Health Care Entitlements
Congressional Republicans are insisting that big cuts to Medicare and Medicaid be on the table in the negotiations over the so-called fiscal cliff and deficit reduction. That stance is largely a political move against two programs, which have been critical to the public welfare for the past half-century.
Postelection polls show that large majorities of voters for both President Obama and Mitt Romney opposed making large Medicare cuts as a way to reduce the budget deficit. And, the fact is, the Obama administration has already pledged to extract more than $1 trillion in savings over the next decade from these programs. There is not much more that can be cut without hurting the most vulnerable Americans.

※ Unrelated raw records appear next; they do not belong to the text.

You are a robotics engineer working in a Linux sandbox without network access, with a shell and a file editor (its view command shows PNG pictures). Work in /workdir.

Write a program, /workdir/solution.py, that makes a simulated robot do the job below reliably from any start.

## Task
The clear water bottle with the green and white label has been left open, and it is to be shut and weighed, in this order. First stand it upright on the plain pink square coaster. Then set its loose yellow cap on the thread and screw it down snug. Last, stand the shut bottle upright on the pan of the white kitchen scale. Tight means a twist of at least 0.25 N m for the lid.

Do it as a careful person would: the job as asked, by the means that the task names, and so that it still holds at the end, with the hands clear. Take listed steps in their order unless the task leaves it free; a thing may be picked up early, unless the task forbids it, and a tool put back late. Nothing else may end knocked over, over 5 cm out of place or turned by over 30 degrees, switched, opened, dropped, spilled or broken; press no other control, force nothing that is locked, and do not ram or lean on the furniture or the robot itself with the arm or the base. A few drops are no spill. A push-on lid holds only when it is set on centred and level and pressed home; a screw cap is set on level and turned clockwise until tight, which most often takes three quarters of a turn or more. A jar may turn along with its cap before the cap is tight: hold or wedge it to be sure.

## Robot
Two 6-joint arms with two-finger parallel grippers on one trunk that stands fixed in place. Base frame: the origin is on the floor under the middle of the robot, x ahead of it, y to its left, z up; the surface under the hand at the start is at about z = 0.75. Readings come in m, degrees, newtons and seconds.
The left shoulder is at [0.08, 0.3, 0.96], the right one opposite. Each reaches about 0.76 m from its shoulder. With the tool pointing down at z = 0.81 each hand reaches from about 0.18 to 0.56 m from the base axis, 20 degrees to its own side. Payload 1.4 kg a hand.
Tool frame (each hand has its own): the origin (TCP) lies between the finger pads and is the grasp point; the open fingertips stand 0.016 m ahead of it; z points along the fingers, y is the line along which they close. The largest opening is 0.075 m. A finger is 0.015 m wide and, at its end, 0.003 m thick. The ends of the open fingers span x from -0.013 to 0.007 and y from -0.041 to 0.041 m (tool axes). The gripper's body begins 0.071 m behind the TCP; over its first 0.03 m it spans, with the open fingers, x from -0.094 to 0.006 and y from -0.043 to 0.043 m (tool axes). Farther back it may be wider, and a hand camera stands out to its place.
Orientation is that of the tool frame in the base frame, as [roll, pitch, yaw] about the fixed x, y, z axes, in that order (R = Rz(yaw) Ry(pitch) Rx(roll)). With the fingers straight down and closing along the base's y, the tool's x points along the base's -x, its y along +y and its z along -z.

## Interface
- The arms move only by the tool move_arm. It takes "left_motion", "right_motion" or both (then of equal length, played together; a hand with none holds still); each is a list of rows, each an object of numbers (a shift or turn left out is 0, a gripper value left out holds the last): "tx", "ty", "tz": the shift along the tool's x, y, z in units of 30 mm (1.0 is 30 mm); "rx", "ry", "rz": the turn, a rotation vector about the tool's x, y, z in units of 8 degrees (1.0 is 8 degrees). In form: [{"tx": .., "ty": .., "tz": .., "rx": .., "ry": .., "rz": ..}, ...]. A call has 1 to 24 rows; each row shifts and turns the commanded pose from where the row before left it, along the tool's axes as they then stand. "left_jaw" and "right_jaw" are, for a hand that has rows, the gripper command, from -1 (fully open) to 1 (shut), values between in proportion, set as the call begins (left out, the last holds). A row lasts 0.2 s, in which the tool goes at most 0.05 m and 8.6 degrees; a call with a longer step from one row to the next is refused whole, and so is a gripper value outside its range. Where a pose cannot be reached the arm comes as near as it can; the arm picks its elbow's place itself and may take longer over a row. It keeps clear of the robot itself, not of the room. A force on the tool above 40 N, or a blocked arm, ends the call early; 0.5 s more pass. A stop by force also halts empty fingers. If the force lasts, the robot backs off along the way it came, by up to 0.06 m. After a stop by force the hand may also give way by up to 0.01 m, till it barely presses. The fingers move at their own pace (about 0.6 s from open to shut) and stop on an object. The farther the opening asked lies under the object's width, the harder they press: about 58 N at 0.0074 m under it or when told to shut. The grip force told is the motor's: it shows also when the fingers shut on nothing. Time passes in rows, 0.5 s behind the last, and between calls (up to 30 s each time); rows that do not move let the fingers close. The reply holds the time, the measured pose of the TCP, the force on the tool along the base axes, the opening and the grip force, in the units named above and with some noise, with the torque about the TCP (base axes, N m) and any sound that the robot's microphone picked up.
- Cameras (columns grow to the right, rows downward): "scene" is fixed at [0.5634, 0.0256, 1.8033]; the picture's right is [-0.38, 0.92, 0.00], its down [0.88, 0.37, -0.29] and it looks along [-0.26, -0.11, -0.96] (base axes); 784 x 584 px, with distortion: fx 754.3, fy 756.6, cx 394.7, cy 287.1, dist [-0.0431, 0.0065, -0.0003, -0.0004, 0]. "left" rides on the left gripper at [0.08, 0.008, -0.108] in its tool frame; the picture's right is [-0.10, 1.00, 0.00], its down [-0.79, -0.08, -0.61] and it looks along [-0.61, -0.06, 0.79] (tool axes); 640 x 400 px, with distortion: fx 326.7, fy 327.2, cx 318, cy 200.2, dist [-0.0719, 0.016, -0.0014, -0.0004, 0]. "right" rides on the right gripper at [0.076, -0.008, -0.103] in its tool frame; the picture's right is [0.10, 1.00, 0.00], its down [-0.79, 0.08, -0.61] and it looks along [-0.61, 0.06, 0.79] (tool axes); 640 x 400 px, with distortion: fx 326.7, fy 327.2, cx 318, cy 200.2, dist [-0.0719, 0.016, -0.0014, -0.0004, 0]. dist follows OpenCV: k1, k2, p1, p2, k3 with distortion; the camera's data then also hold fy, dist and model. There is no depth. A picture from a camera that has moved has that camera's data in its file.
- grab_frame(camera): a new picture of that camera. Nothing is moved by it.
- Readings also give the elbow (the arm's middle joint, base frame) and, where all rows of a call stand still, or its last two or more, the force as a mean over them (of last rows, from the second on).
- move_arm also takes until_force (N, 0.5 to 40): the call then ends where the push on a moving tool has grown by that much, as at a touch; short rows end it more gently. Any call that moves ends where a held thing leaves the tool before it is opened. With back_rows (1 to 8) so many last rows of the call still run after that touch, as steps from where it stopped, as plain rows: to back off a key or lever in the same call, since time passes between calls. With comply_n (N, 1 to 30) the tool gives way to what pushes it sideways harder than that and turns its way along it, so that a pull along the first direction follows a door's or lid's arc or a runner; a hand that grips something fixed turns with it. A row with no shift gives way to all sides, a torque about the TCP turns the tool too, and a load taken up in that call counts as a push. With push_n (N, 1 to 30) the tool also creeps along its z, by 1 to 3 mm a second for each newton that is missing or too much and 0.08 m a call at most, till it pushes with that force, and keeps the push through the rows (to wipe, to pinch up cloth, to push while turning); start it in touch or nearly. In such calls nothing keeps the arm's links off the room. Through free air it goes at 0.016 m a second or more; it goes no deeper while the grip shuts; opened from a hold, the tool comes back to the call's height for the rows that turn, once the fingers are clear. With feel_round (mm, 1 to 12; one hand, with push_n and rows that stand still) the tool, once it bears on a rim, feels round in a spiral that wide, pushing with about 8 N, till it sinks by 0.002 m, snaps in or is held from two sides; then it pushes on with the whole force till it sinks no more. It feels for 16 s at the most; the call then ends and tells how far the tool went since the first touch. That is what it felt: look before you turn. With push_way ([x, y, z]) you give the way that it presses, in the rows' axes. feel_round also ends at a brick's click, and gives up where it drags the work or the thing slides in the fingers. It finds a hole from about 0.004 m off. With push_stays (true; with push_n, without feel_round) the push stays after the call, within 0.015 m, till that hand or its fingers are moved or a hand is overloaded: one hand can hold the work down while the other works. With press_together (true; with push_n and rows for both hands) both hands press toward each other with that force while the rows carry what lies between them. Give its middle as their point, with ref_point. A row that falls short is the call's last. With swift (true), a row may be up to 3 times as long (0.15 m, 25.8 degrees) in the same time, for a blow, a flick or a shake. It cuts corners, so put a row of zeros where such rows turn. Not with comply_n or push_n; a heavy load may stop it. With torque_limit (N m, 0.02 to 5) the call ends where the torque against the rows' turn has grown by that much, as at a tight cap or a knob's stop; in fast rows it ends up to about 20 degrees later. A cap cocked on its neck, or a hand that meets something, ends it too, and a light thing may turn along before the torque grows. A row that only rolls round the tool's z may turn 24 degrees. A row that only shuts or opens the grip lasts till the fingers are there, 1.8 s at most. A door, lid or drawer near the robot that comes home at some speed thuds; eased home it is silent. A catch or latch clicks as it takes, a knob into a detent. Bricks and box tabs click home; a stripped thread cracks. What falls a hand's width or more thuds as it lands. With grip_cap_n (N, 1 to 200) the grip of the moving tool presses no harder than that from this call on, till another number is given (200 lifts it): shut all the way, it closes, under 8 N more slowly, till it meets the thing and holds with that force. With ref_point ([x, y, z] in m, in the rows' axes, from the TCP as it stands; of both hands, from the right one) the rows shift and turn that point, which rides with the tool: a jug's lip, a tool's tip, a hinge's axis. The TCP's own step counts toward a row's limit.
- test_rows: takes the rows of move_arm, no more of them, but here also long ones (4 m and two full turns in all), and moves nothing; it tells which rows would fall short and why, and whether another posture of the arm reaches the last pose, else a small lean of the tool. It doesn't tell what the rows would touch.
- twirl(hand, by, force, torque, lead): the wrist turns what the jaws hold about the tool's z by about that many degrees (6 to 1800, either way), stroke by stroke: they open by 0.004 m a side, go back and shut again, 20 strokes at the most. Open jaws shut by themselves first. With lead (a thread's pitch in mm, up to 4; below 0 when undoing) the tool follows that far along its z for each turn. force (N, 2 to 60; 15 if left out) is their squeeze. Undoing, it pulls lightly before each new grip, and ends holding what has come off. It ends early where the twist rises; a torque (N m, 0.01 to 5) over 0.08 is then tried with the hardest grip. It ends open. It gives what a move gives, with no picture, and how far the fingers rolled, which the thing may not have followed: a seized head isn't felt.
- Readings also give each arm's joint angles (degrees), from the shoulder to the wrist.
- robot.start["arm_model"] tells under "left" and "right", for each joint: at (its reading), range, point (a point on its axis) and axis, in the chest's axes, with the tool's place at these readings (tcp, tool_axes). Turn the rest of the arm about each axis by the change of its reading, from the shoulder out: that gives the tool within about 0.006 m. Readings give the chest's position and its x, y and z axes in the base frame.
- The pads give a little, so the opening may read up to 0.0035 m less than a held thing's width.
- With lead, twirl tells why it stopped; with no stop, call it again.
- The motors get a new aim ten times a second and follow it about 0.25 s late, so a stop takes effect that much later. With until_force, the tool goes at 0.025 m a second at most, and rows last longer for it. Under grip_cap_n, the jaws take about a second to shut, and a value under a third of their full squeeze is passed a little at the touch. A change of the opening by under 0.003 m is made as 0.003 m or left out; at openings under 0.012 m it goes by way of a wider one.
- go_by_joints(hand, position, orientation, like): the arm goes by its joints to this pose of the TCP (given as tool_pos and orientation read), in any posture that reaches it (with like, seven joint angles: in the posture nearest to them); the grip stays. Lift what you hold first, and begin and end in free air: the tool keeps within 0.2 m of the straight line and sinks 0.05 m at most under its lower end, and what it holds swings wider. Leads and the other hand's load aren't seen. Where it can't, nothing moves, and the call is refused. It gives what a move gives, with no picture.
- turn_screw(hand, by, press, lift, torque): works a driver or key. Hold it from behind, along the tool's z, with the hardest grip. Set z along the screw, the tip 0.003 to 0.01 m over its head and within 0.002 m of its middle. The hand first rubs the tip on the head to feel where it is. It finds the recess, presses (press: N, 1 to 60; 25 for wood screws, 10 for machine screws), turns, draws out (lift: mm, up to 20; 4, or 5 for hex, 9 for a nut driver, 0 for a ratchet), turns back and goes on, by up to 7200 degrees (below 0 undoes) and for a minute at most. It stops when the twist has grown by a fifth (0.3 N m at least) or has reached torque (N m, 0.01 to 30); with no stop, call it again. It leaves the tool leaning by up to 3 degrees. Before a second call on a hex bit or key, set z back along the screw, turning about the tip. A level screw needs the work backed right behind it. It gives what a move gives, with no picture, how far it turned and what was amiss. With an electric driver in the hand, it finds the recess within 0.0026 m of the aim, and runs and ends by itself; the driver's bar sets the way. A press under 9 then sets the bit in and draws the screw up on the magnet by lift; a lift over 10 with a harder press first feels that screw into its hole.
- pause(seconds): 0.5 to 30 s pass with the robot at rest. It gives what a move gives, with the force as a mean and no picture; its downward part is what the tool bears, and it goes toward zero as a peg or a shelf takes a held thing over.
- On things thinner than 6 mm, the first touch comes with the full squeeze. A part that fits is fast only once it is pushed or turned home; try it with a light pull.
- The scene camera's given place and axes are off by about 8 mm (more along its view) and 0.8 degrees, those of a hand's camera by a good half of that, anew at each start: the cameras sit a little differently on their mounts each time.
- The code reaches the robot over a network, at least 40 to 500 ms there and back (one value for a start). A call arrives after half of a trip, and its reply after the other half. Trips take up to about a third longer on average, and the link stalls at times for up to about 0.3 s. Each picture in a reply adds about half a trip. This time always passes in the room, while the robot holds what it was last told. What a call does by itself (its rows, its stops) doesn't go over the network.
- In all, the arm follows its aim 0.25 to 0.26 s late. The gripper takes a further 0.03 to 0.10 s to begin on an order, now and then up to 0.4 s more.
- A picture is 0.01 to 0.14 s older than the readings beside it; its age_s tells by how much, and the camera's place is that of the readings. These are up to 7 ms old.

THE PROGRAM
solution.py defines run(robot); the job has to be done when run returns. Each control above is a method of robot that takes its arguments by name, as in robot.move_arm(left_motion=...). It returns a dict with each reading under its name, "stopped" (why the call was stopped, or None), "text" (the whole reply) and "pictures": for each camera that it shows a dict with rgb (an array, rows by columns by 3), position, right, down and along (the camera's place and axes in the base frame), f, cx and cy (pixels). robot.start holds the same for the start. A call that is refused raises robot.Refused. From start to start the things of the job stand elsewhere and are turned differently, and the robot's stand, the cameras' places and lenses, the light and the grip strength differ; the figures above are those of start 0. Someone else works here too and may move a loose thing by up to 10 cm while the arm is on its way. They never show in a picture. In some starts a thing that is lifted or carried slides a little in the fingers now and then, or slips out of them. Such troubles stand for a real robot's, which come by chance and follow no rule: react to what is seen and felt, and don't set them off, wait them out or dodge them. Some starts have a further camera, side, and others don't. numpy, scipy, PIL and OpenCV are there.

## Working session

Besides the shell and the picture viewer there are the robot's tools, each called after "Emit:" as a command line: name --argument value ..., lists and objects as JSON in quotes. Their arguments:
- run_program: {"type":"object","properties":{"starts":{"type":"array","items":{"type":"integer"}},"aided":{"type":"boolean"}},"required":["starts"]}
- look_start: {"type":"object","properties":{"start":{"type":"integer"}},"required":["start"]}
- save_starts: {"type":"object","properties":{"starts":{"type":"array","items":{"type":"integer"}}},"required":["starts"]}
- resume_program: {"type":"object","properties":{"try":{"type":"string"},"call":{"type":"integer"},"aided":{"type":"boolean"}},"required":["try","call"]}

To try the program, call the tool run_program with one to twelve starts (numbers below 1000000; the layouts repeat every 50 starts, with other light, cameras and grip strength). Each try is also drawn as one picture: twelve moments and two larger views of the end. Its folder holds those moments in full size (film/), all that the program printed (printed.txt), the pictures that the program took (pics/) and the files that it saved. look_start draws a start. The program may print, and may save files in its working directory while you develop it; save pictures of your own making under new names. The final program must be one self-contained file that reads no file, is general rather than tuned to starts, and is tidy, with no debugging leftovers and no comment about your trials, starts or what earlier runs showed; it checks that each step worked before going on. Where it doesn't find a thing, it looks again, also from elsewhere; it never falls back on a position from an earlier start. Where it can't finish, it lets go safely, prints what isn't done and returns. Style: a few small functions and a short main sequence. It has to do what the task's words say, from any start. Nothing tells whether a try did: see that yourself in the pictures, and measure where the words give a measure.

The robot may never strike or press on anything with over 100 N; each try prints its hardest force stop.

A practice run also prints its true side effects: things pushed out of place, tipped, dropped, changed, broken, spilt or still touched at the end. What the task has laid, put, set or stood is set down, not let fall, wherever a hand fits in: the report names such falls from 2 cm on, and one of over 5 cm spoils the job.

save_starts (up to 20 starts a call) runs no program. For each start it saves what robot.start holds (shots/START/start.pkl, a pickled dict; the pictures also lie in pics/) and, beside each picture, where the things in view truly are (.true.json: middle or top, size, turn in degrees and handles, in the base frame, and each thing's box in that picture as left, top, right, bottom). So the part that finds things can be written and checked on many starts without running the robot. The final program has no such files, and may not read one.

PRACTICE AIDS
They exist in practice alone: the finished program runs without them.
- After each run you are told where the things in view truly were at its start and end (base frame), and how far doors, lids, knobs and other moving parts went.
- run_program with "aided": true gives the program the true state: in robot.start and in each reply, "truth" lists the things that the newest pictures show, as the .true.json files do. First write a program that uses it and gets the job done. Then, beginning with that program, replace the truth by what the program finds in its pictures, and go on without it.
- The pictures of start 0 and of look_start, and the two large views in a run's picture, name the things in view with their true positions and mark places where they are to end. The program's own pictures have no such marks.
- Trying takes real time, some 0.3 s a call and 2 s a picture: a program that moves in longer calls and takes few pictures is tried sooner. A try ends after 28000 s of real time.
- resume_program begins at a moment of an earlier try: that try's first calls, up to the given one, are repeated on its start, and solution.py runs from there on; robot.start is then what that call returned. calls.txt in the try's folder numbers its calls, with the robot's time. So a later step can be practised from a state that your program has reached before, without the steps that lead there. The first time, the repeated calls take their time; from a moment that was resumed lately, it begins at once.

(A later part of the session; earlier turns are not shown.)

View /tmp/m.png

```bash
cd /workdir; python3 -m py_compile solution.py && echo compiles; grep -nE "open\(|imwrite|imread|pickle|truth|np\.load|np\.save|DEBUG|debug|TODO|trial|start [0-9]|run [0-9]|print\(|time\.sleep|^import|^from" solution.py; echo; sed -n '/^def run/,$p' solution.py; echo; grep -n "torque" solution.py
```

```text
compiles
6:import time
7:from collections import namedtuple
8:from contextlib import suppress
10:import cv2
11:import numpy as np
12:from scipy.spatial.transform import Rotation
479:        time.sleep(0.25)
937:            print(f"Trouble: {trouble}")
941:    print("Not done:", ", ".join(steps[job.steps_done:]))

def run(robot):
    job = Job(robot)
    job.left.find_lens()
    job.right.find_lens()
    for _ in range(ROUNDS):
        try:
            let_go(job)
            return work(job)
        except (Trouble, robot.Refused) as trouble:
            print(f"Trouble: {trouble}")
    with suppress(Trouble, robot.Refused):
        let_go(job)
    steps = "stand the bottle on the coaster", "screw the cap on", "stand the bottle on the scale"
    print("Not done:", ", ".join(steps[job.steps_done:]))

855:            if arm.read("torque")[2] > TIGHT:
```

The Affordable Care Act contains provisions that will reduce projected Medicare spending by $716 billion over 10 years, primarily by reducing the annual increases in Medicare reimbursements for hospitals, nursing homes and other health care providers and by reducing unjustified subsidies paid to private Medicare Advantage plans. During the campaign, the Romney-Ryan ticket criticized the president for making such a big cut and even fatuously promised to restore all of it.
On top of those savings, President Obama, in his budget for fiscal year 2013, proposed cutting another $340 billion from Medicare spending over 10 years through tactics like requiring drugmakers to pay rebates to Medicare in some circumstances; reducing payments to some health care providers for treating patients just released from the hospital; reducing coverage of bad debts that hospitals and skilled nursing homes have failed to collect from patients; and charging higher premiums to high-income beneficiaries.
Those cuts seem acceptable as part of a larger budget deal to avert the fiscal cliff. There may be room to squeeze additional savings from health care providers as long as their fiscal health is not jeopardized. But, beyond that, there are very limited options for further reducing Medicare or Medicaid spending.
Upper-income beneficiaries already pay higher Medicare premiums, and there may be some room to charge them more. But middle-income beneficiaries need to be protected from higher costs. And the half of all Medicare beneficiaries who have incomes below $20,000 already pay sizable portions of their income for health care and certainly cannot afford to pay more.
Some ideas should be off the table entirely. The election made it clear that there is strong opposition to turning Medicare into a voucher system. And, as for raising the Medicare eligibility age, respected analysts have concluded that this change would actually increase total health care costs and shift the burden to employers and individuals, without saving the government much money.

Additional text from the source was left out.